The other problem? It did not taste good, holding a salad together or otherwise. They had, to quote a cinematic chaos theorist, been so worried about whether they could build something that they forgot to ask if they should. Customers continued using Lime Jell-O off-label for their savory recipes, and the vegetable flavor quickly disappeared.
Apple Newton
The classic example of being ahead of your time. The Apple Newton was an early PDA device that could take notes, store contacts, manage calendars, send faxes, and even translate handwriting to text (in theory).
That last point was the biggest problem, it turned out. By rushing the product to market before ironing out the handwriting to text feature, the company opened itself up to popular ridicule. In Doonesbury cartoonist Gary Tradeau’s hands, the Newton became a symbol of yuppie extravagance and excess—they were spending hundreds of dollars to buy hand-held computers to take inaccurate notes when a pen and paper could do it for a miniscule fraction of the cost. And without errors.
Market research will tell you consumers are enthusiastic about a potential new tech product. But only if that product works as advertised. If you can’t meet their expectations, your product is doomed to fail, no matter how high those expectations were.
Of course, nowadays, the technology has caught up to the market research and the personal handheld computer is so commonplace we can’t imagine a world not eagerly awaiting the next iPhone. But in the ‘90s, it was just ahead of its time.
3DTV
This isn’t one brand in particular but TV manufacturers in general. Right around the time Avatar raked in its second billion dollars, TV-makers decided the iron was hot: Americans were ready for 3D TVs. Manufacturers pumped untold resources into developing units that were as non-disruptive and immersive as possible.
There were a couple of market research problems. First, everybody just assumed demand was there based on Avatar’s success. But in the hands of almost anybody not named James Cameron, 3DTV isn’t all that great: it requires glasses, eliminates second-screening, and gives some people headaches and neck strain. So while there was temporary enthusiasm in focus groups around the country, manufacturers mistook a flash in the pan for signs of a gold strike.

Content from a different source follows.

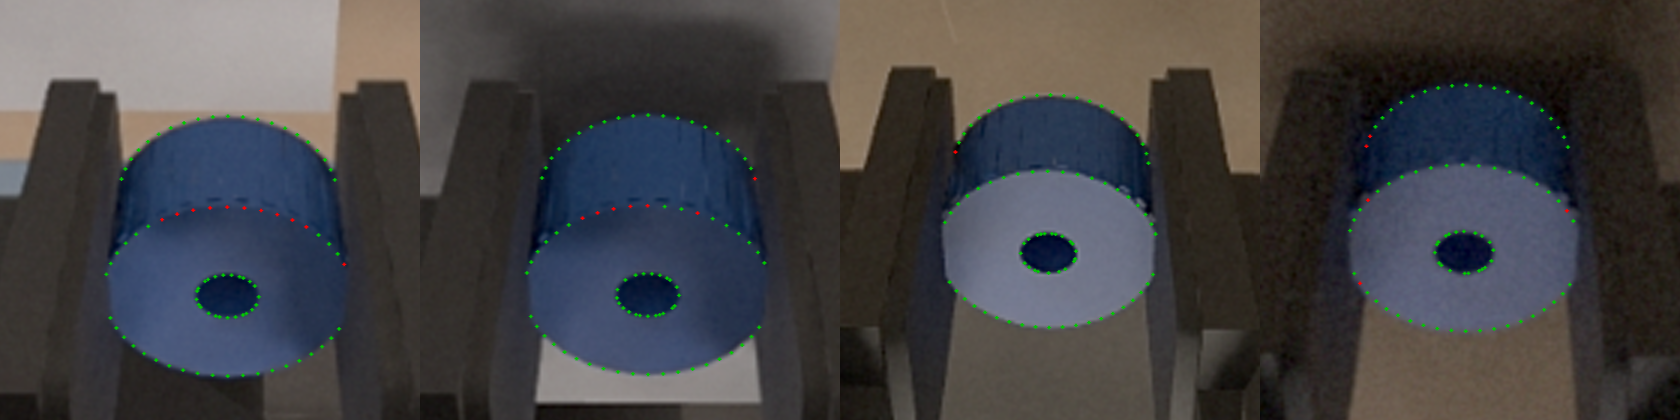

The second problem was an even bigger one, and frankly one that any market researcher worth her salt would have seen coming: even if the 3DTV works to perfection, what content will people watch on these magical boxes? Since the 3D movie craze died (did we really need Clash of the Titians 2 to be in 3D?) and channels like ESPN discontinued their 3D feeds, the answer is Nothing.
With LG and Sony discontinuing their models, no major TV-makers manufactures currently offer 3D TVs, moving this one firmly into the loss column.
Netflix and Qwikster
This should go without saying, but don’t make things more difficult for your customer in order to make them easier for you. Just ask Qwikster, errr, Netflix.
Realizing it was time to phase out its DVD mailing program in order to focus on streaming, Netflix briefly split into Netflix and Qwikster, forcing customers with joint DVD and streaming accounts to sign up for two separate services. That meant two different accounts and two different bills where there had been one. From Netflix’s perspective, this was tidier, eliminated confusion, and made both services better. They had failed to test and consider user experience and customer sentiment.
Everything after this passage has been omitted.